Ses avocats ont longuement insisté ce mardi sur « le principe de compensation du handicap ». Évoquant « la constitution », qui « garantit le principe d’égalité »,  Me David Nabet-Martin, avocat au barreau de Toulouse, s’appuie aussi sur plusieurs textes législatifs. D’abord, la loi du 11 février 2005, « qui prévoit le principe de compensation du handicap et de l’aménagement raisonnable pour garantir ‘l’accès aux droits fondamentaux’ et l’exercice de leur citoyenneté ». Mais il s’appuie également sur la « convention de l’ONU sur les droits des personnes en situation de handicap » et sur les articles L.2123-18-1 et L.5211-13 du Code général des collectivités territoriales, « qui posent le principe que les élus handicapés doivent bénéficier d’aides financières ‘d’accompagnement et d’aide technique’ leur permettant de ‘prendre part’ aux séances », soulève le juriste.

Mais les deux camps s’opposent sur la lecture de ces textes.
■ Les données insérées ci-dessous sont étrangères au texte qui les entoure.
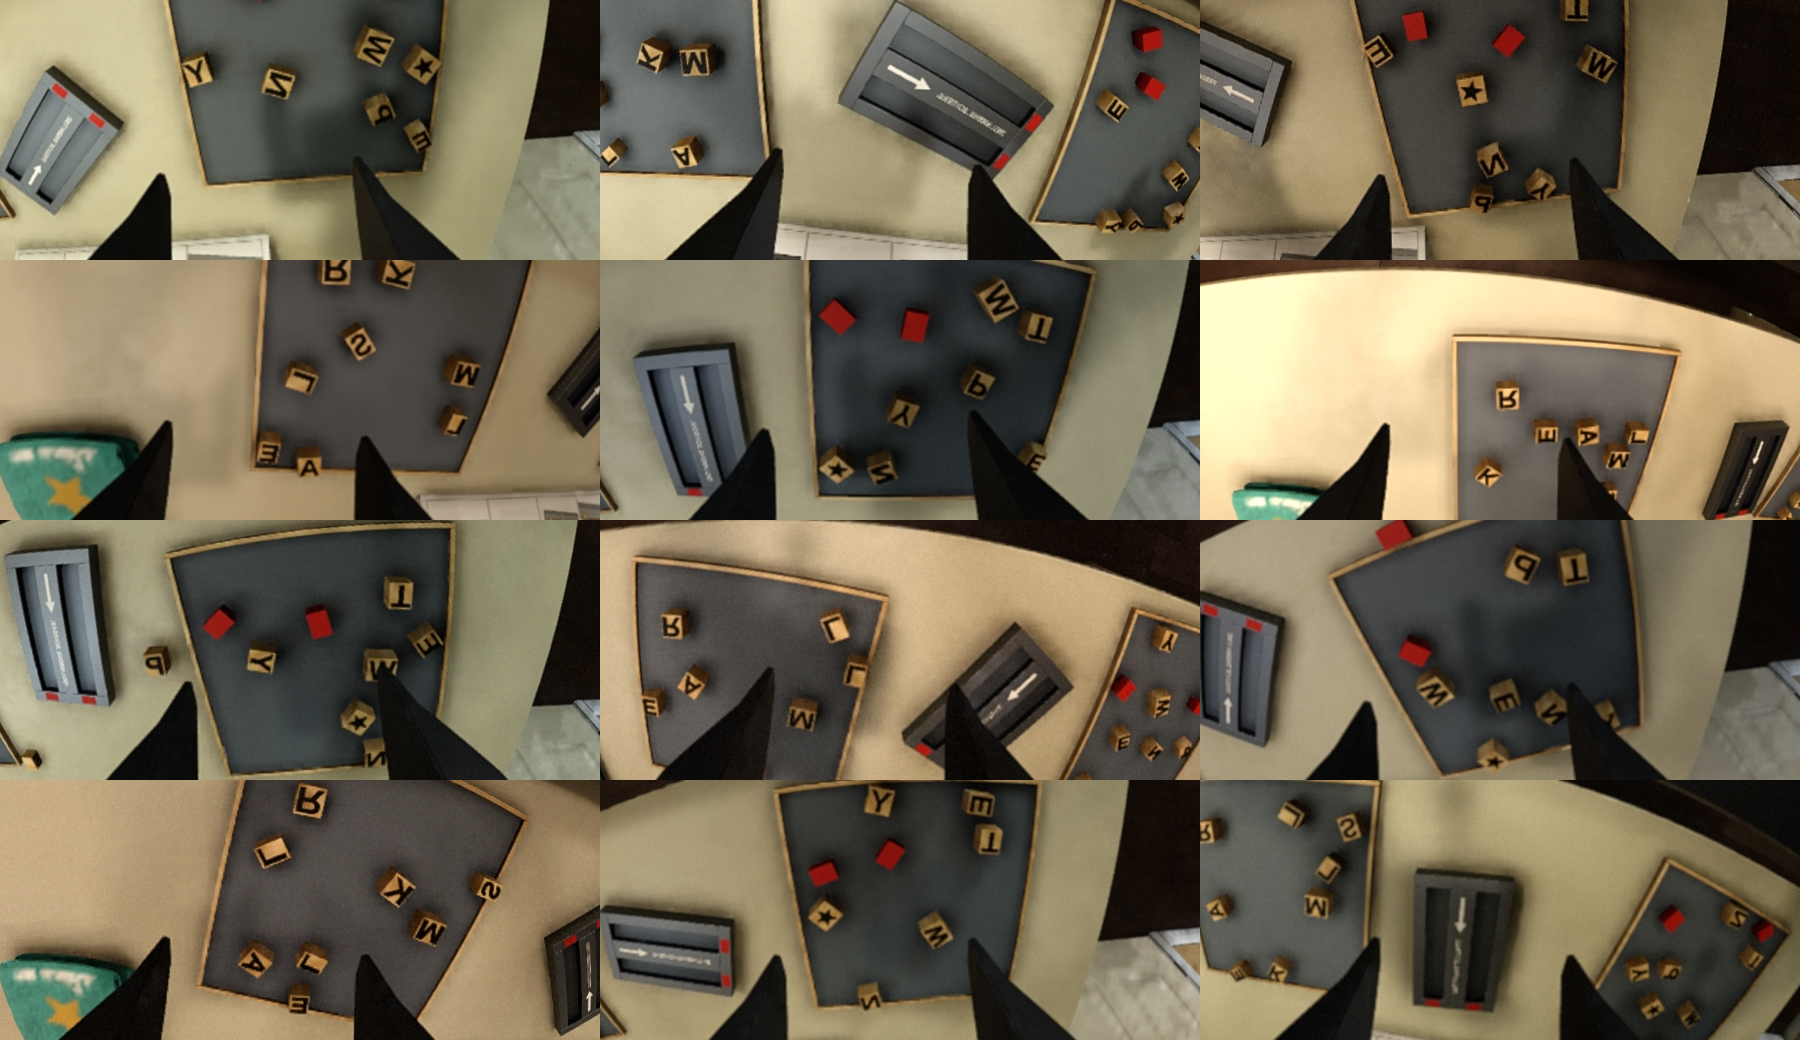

La majorité ayant selon Odile Maurin « une interprétation restrictive de ces notions, en soutenant que doivent seulement être remboursés les frais permettant d’être présent à ces réunions, et non ceux permettant d’y prendre part effectivement ». Elle assure que le maire-président « refuse désormais, depuis quelques semaines tout remboursement y compris pour être présente aux réunions de la métropole ».

Un procès en « validisme » contre le maire

À l’arrivée, Odile Maurin intente également à Jean-Luc Moudenc un procès (moral, celui-ci) en « validisme ». Ce concept de discrimination fondée sur les capacités se caractérise par la conviction de la part des personnes valides que leur absence de handicap, ou leur bonne santé, leur confère une position supérieure à celle des personnes handicapées.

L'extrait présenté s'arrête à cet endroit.